Cosa c’è in comune tra la coppia 2007 in McLaren e i due piloti Yamaha nel 2017 in MotoGP? Forse, molto più di quello che si potrebbe credere. Da un lato c’è il campione affermato, il pilota che non ha nulla da dimostrare e che insegue l’ennesimo titolo. Dall’altro il giovane affamato, che non ha timori reverenziali e che pur essendo velocissimo sembra commettere qualche errore di troppo. Dato per scontato che Rossi vesta i panni di Alonso e Vinales quelli di Hamilton, chi fa la parte di Raikkonen? Le risposte in questo caso sono due. Certo, da un lato c’è la Ducati, che è rossa, bolognese e che ha Dovizioso in sella.

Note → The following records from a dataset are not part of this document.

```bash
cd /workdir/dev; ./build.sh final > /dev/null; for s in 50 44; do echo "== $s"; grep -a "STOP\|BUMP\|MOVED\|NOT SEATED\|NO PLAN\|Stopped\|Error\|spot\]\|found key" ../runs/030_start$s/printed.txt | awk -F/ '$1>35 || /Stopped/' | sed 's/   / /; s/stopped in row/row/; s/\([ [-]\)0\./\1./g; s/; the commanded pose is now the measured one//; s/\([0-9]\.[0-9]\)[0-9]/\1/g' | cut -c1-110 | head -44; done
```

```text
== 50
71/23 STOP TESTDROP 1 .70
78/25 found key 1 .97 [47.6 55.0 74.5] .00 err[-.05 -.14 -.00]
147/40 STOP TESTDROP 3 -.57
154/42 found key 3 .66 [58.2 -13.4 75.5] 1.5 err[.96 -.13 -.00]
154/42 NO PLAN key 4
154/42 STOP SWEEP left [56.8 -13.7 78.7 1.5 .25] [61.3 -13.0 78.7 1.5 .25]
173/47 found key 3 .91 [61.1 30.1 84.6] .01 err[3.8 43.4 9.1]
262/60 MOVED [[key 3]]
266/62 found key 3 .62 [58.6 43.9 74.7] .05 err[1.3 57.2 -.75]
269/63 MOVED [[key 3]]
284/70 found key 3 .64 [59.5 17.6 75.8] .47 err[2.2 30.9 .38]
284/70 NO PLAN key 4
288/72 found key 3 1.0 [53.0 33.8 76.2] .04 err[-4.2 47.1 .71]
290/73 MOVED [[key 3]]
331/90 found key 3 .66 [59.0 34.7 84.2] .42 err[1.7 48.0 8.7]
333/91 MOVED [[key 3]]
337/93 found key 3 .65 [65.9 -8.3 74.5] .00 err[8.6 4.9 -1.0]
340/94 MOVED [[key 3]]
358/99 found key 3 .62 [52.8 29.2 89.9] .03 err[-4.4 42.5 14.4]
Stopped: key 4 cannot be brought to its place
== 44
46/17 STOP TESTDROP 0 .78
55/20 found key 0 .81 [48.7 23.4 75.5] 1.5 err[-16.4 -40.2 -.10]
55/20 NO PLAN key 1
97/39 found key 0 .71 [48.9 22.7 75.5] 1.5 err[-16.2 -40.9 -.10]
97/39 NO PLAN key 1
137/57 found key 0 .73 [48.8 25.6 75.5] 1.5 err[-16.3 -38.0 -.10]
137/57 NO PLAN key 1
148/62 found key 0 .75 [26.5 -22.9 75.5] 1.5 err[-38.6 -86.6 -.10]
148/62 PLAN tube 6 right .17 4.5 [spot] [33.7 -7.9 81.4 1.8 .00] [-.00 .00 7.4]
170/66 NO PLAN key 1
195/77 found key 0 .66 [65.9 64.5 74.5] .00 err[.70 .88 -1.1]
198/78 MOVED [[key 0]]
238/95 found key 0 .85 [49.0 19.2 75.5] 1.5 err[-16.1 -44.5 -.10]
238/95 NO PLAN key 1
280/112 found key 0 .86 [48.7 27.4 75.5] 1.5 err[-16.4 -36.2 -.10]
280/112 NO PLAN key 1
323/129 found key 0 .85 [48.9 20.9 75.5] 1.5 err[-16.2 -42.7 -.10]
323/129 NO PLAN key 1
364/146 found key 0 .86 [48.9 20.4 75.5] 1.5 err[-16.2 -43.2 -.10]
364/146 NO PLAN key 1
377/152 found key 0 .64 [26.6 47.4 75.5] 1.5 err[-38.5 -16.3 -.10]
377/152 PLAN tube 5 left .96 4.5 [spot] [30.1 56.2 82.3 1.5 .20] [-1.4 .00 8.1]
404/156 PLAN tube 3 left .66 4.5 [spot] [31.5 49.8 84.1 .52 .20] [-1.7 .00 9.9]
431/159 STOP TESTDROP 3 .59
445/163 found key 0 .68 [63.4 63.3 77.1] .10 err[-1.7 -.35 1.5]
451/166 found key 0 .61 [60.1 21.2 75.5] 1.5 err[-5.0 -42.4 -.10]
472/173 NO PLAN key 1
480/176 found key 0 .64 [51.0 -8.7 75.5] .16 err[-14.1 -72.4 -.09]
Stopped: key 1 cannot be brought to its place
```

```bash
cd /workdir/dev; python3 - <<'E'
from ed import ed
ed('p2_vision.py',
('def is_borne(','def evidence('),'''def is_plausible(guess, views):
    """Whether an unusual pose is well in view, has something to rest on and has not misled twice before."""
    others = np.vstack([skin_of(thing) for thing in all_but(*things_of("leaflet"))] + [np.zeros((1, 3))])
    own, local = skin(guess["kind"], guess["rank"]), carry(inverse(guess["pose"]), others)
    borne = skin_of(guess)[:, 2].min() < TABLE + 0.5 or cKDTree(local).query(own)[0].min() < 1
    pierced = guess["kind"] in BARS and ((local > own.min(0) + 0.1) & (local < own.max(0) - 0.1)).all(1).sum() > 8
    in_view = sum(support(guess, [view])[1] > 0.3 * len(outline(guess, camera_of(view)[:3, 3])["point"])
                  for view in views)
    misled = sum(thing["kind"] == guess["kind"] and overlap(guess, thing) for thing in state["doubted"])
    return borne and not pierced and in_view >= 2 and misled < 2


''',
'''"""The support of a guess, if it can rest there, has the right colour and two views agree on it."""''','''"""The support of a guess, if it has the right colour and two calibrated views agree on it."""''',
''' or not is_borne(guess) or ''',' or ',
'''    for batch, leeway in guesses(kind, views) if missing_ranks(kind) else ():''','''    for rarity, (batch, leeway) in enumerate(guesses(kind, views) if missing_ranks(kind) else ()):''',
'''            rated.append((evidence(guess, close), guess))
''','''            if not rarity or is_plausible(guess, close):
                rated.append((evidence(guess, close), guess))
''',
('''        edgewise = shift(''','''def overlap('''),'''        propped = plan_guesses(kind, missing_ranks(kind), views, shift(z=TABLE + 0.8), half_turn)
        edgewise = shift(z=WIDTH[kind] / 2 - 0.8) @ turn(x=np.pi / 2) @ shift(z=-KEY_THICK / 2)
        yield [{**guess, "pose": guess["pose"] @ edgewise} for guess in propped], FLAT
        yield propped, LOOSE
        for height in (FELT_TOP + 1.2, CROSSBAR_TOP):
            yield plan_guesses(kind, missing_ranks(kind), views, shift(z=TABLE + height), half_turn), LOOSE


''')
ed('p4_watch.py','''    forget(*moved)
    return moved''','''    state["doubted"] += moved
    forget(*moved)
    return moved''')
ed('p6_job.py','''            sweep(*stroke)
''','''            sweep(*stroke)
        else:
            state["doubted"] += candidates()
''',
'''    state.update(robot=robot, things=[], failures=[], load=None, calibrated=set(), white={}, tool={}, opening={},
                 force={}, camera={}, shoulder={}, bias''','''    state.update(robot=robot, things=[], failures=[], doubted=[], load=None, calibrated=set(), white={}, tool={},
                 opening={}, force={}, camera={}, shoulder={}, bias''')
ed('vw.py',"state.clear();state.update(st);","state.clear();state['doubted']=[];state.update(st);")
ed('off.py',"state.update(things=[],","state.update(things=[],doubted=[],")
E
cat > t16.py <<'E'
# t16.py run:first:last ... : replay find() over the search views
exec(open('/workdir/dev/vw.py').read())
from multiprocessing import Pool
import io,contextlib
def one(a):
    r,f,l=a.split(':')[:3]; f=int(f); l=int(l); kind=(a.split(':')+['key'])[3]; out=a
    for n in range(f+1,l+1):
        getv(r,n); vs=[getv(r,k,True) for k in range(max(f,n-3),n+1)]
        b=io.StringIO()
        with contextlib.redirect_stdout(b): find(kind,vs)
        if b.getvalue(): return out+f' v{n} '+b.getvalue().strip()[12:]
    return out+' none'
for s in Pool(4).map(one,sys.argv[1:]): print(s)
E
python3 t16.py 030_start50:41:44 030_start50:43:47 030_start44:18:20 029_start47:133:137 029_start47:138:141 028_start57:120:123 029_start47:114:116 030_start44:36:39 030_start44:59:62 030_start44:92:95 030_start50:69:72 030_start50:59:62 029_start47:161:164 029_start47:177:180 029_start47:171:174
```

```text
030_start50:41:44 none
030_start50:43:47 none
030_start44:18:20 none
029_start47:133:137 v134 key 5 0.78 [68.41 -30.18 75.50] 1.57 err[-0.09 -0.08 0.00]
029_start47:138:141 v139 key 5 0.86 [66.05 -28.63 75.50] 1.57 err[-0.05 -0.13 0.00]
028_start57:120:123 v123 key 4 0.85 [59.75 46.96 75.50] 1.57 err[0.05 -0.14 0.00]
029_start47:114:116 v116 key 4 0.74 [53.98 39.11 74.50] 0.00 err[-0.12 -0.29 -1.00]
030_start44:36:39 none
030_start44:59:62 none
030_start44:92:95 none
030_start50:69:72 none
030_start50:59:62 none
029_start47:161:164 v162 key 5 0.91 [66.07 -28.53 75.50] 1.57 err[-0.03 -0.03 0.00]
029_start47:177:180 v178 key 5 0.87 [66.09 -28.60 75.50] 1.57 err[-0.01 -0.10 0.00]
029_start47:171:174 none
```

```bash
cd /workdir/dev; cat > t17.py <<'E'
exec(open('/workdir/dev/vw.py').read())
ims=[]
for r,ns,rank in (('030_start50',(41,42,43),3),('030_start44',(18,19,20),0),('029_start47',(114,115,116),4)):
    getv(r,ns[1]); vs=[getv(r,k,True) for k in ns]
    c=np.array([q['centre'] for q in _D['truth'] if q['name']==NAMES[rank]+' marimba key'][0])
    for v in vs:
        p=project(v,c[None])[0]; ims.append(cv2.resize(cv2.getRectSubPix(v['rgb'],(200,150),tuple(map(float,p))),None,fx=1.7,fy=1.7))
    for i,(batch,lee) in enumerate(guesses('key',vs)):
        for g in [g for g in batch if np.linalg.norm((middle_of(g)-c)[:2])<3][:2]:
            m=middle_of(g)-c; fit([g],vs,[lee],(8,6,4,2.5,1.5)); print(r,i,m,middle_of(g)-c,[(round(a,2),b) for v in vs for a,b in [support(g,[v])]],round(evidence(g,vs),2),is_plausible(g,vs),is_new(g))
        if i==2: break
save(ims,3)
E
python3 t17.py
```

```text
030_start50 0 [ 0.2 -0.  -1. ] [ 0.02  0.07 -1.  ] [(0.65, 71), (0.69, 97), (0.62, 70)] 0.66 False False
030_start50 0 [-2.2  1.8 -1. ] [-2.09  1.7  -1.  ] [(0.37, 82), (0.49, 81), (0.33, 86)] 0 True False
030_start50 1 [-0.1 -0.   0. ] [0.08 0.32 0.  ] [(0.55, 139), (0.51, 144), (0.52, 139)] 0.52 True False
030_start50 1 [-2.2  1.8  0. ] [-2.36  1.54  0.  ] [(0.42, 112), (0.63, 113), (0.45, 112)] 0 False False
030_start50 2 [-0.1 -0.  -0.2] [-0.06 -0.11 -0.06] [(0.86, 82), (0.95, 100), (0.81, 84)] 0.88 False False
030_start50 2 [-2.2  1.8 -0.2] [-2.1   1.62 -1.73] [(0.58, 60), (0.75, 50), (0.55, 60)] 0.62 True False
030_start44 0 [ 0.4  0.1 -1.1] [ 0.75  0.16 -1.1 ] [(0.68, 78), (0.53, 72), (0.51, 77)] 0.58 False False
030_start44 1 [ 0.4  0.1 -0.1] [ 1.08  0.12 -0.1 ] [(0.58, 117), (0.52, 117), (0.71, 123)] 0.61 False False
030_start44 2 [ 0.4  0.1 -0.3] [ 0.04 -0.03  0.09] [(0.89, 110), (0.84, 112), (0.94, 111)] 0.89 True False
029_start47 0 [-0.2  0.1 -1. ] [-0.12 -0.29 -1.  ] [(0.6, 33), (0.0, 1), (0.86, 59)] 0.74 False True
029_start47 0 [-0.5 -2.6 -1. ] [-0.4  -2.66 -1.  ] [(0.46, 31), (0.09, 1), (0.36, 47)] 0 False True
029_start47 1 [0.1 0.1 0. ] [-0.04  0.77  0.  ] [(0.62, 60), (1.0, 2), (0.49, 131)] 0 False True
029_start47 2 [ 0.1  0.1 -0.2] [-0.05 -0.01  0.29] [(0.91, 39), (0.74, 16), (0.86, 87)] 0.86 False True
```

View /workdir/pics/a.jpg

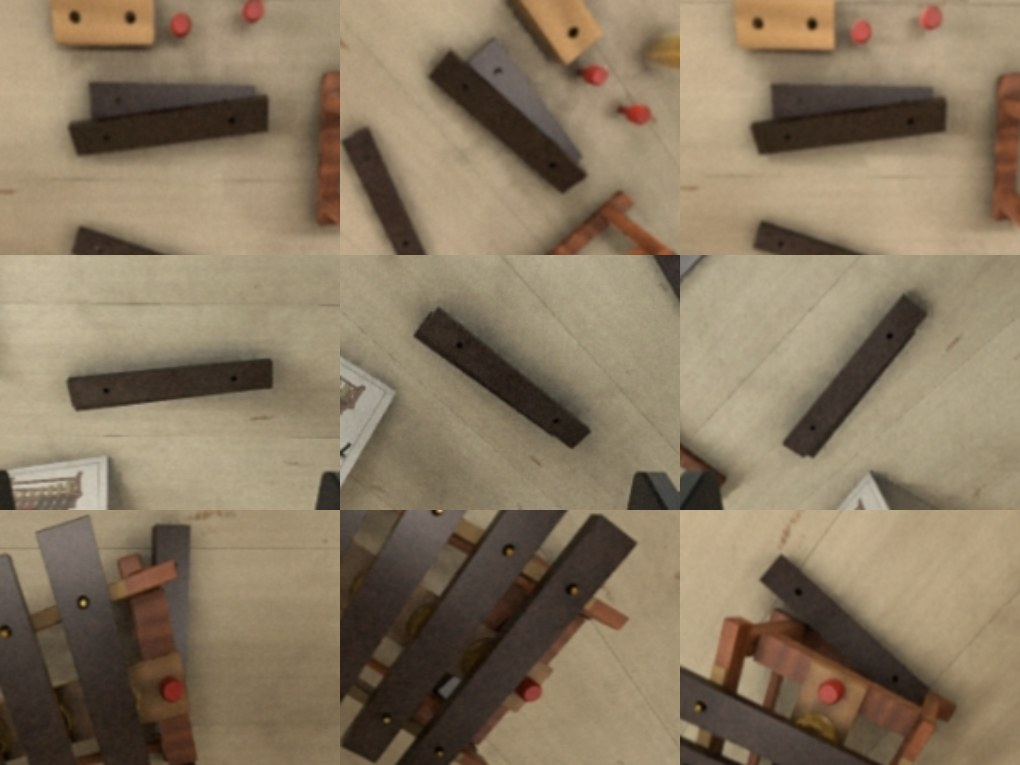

Quindi il paragone sarebbe davvero molto sensato. Ma non possiamo ignorare l’altro, ovvero quel Marc Marquez che già nel 2016 ha saputo approfittare alla grande dei problemi Yamaha e si è laureato campione pur non disponendo della moto migliore, universalmente riconosciuta come la M1.

La Yamaha ha dunque un bel problema da gestire ed il risultato si è già manifestato in più circostanze. In un mondiale così tirato come quello del 2017, con quattro piloti in 10 punti ed il leader Marquez ha un punteggio molto basso, è chiaro che ogni singolo punto pesi moltissimo. Quando Rossi e Vinales si battono tra di loro, alternandosi al top, non fanno altro che restare a distanza di tiro per chiunque. Entrambi arrivano a risultati molto simili, eppure lo fanno percorrendo strade completamente diverse. Per Maverick Vinales, questo è il momento del talento, della velocità pura e dell’aggressività. Per Valentino Rossi si tratta invece di utilizzare tutta la sua immensa esperienza, la classe e tirare fuori le doti da Racer quando c’è la chance di giocarsi il bersaglio grosso. Eppure i due piloti dopo nove gare sono ad appena 5 punti l’uno dall’altro, in piena lotta per il mondiale. Entrambi dispongono di una moto eccezionale, come la Yamaha M1, ed anche se all’inizio non hanno trovato una strada per lo sviluppo comune, sembra che con l’adozione del nuovo telaio si sia trovato il compromesso che piace ad entrambi.

Nei giorni scorsi, Paolo Beltramo ha affermato che in Yamaha «hanno sbagliato a non dare immediatamente ascolto a Rossi» riguardo la questione del telaio e in più si deve ricordare che anche Honda rischia di ritrovarsi due punte, con Pedrosa che potrebbe tornare di diritto tra i pretendenti se dovesse riuscire a vincere una delle prossime tappe. A questo punto, i fantasmi della McLaren del 2007 affiorano nella mente di Lin Jarvis, vero alter ego di Ron Dennis. Lo spagnolo ha gestito in Yamaha l’enorme rivalità tra Rossi e Lorenzo, ma l’ha dovuto fare soprattutto quando i due piloti si stavano giocando il titolo in una specie di questione privata. Nel 2008, nel 2009 e nel 2015, Yamaha aveva due galli nel pollaio, ma erano entrambi in fuga nel mondiale. Adesso i galli sono due, il mondiale tiratissimo, e Dovizioso non fa altro che guardare la replica di Interlagos 2007. Magari qualche appunto potrebbe tornare utile a Valencia.